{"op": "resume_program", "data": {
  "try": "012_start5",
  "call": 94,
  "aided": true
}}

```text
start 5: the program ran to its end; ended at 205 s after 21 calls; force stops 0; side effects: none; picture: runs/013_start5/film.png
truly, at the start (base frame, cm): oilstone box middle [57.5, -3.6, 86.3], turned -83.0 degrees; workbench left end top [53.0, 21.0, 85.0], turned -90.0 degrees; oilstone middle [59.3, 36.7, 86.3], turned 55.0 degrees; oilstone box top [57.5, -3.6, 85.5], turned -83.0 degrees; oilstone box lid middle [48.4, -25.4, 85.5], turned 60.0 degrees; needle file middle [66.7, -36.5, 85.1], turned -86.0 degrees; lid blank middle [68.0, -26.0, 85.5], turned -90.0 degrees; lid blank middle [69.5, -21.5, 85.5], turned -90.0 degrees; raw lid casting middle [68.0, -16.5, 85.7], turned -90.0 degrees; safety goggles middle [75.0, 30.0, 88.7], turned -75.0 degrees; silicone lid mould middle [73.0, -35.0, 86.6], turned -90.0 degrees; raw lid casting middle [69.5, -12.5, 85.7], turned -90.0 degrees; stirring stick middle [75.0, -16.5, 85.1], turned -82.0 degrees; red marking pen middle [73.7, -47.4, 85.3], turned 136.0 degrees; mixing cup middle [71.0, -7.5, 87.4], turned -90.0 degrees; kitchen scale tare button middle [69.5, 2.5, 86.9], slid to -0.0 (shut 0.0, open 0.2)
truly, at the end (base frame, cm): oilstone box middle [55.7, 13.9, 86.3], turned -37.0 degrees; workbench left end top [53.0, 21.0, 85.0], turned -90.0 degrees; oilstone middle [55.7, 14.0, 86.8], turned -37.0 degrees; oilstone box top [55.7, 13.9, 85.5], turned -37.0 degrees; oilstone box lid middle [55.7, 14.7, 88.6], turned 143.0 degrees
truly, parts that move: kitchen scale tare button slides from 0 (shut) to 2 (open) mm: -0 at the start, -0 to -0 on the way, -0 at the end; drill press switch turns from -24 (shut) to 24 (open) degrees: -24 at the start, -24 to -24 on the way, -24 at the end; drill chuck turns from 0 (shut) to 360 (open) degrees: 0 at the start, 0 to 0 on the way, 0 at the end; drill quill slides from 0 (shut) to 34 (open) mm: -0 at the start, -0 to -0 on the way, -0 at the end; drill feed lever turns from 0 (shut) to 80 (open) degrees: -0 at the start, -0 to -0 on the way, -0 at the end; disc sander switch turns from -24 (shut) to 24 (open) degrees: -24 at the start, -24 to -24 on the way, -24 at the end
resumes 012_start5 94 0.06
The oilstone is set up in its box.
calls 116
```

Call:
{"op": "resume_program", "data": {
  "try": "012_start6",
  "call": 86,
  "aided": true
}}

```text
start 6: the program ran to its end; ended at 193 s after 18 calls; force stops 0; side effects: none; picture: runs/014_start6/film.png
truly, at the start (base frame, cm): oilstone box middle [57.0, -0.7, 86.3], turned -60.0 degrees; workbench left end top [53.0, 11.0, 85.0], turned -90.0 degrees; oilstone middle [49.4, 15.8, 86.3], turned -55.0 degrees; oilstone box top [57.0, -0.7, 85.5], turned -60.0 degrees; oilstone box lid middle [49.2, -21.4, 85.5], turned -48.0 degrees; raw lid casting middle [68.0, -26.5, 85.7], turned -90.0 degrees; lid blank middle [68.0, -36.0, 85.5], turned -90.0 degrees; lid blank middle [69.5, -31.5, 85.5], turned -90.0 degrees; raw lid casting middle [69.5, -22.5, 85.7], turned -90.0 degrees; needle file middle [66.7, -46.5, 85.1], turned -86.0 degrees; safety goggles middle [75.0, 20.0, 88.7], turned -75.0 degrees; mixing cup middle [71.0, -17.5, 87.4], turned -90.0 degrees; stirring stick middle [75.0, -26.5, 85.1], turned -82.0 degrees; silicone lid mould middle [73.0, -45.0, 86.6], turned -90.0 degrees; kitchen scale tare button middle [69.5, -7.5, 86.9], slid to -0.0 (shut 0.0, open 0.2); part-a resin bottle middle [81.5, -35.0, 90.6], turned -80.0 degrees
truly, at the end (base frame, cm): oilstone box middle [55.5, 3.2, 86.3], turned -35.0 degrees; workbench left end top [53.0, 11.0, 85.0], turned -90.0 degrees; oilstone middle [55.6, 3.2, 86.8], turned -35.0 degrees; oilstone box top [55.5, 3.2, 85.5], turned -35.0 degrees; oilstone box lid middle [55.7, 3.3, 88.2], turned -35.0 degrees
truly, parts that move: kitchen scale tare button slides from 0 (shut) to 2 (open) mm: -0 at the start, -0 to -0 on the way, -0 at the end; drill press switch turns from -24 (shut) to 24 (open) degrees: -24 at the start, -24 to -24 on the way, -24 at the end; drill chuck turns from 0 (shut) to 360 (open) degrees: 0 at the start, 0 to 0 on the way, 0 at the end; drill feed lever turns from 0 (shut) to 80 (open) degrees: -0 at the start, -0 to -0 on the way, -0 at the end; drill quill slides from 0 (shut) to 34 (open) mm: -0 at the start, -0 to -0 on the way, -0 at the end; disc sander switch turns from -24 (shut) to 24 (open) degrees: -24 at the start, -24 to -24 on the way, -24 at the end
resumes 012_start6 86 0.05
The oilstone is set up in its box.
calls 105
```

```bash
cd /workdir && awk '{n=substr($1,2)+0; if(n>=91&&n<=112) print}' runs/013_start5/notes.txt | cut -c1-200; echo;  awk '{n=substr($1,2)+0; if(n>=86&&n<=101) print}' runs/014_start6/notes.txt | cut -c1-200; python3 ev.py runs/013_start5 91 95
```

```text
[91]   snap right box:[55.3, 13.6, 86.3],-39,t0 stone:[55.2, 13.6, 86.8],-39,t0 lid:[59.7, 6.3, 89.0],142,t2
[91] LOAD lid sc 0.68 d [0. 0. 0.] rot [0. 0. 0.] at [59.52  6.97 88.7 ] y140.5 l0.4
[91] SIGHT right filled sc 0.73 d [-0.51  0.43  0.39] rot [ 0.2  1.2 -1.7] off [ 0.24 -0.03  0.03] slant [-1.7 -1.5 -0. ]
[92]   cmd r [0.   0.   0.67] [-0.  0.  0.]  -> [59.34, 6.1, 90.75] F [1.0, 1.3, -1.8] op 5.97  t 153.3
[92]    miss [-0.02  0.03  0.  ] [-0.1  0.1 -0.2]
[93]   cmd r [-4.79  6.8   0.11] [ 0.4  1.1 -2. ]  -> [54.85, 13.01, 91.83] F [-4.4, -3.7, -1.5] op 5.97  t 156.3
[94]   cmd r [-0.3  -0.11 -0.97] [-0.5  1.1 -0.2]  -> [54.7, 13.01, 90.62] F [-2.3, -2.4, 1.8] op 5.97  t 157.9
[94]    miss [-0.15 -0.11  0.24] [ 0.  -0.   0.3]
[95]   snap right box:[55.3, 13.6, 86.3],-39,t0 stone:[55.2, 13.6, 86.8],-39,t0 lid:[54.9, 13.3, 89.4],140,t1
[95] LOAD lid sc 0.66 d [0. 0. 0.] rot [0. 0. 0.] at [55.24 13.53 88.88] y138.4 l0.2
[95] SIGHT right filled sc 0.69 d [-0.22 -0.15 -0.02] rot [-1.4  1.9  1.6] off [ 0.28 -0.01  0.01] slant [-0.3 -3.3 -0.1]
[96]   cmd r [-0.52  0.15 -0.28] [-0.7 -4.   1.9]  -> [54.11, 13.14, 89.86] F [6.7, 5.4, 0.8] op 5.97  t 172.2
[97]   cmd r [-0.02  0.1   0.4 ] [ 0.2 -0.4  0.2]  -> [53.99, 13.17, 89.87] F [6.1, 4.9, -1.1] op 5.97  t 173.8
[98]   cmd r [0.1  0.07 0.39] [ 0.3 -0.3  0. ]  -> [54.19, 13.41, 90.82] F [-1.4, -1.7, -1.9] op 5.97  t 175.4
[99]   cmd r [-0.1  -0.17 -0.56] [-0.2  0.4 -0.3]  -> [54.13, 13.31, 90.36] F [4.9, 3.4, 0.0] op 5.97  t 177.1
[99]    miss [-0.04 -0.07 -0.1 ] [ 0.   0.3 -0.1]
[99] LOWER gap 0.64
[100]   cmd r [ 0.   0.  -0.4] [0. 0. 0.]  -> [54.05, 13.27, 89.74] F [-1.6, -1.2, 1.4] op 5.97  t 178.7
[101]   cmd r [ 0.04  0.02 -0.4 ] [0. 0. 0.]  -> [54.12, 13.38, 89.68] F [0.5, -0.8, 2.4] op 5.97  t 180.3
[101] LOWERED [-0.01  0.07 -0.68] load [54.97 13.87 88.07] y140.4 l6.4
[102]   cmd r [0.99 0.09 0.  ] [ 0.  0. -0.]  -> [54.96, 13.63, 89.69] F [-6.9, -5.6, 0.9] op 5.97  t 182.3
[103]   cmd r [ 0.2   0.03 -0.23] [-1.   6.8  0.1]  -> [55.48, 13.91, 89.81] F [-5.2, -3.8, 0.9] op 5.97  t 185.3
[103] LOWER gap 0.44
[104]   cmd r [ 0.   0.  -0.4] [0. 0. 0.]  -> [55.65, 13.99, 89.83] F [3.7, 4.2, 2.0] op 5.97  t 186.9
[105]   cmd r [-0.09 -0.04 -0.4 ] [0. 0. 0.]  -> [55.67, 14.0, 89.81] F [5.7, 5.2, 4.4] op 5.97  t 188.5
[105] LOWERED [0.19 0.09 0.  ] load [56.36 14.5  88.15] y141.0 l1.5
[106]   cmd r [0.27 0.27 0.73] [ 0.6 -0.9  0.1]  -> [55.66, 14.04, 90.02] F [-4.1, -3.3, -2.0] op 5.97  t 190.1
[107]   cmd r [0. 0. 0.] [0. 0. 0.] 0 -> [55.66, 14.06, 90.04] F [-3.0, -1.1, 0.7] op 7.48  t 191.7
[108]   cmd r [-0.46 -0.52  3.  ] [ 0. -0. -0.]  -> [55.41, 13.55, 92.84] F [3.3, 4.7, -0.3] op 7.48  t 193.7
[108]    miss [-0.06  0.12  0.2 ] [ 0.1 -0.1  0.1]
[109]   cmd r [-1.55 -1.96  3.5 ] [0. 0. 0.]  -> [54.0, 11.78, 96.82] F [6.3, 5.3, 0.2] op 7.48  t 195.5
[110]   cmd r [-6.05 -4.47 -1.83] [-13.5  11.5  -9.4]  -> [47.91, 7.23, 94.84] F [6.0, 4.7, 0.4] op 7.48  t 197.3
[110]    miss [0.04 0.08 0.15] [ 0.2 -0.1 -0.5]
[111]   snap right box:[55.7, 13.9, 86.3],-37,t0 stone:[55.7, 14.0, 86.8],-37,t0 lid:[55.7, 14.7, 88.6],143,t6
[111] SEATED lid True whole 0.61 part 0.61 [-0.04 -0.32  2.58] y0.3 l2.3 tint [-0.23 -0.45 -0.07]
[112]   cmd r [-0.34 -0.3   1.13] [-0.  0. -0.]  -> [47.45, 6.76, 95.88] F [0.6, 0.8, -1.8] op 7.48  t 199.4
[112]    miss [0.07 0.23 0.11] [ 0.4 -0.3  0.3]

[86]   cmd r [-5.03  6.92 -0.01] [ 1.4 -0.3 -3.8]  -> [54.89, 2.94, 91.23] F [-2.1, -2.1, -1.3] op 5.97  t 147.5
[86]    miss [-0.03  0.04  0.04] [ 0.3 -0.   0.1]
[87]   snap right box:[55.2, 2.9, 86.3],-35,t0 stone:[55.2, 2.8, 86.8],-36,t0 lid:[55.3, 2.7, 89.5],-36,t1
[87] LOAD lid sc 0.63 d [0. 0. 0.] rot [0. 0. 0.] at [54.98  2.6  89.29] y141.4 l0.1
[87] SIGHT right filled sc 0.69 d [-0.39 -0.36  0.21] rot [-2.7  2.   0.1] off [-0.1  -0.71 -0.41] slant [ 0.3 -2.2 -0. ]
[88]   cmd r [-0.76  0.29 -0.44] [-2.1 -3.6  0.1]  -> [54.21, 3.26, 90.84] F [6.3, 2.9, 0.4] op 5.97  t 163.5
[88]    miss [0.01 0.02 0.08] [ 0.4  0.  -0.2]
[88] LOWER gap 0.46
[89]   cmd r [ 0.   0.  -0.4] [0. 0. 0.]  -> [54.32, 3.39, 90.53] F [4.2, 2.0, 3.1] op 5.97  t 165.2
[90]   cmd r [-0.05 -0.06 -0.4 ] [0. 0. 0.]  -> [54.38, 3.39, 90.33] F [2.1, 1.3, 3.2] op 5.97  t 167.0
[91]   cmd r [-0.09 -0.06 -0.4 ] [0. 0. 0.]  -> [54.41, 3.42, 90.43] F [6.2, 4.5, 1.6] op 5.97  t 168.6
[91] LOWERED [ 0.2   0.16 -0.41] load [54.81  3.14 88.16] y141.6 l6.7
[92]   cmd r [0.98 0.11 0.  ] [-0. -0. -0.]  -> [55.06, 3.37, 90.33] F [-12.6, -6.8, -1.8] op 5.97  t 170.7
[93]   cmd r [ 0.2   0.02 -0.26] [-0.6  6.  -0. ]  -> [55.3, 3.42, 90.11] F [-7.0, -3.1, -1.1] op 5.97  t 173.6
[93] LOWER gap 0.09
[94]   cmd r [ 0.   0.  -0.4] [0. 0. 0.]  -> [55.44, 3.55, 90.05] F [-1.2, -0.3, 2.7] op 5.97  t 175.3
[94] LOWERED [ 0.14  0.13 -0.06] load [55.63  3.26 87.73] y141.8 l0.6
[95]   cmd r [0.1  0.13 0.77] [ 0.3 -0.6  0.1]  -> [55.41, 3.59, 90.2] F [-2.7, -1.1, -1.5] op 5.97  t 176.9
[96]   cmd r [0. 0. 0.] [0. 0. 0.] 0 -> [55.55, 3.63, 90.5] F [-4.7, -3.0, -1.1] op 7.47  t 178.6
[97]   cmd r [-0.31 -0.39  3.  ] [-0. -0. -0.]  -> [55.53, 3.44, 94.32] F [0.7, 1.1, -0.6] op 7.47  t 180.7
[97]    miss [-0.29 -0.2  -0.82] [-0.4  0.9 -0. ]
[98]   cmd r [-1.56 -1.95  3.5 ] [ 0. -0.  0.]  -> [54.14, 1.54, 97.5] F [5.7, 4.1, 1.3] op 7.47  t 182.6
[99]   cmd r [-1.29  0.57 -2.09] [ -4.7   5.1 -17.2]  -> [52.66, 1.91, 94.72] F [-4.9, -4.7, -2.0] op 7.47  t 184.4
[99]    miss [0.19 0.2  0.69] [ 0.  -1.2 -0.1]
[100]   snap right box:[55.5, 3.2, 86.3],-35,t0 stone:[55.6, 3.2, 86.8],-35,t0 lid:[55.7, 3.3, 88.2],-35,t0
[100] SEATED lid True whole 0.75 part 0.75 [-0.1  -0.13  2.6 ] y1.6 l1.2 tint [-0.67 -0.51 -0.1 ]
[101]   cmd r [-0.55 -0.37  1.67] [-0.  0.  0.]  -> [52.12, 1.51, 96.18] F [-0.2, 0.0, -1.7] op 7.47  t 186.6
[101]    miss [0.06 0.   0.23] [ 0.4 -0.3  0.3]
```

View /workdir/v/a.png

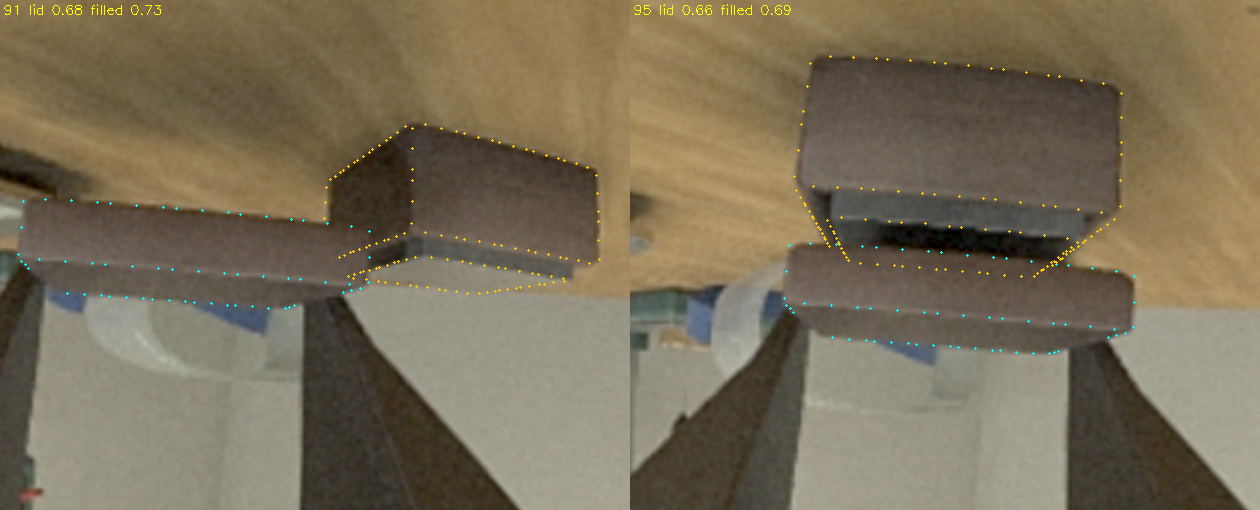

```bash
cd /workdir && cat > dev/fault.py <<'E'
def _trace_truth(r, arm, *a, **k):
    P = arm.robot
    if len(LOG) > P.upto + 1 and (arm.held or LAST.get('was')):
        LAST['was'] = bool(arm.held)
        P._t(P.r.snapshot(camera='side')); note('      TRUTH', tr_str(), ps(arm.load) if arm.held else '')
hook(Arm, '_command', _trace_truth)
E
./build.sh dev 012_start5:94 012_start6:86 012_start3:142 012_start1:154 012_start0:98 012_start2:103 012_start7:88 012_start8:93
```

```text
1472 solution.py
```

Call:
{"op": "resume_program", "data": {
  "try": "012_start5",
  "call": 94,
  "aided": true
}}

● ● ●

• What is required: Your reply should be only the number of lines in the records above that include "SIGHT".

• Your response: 3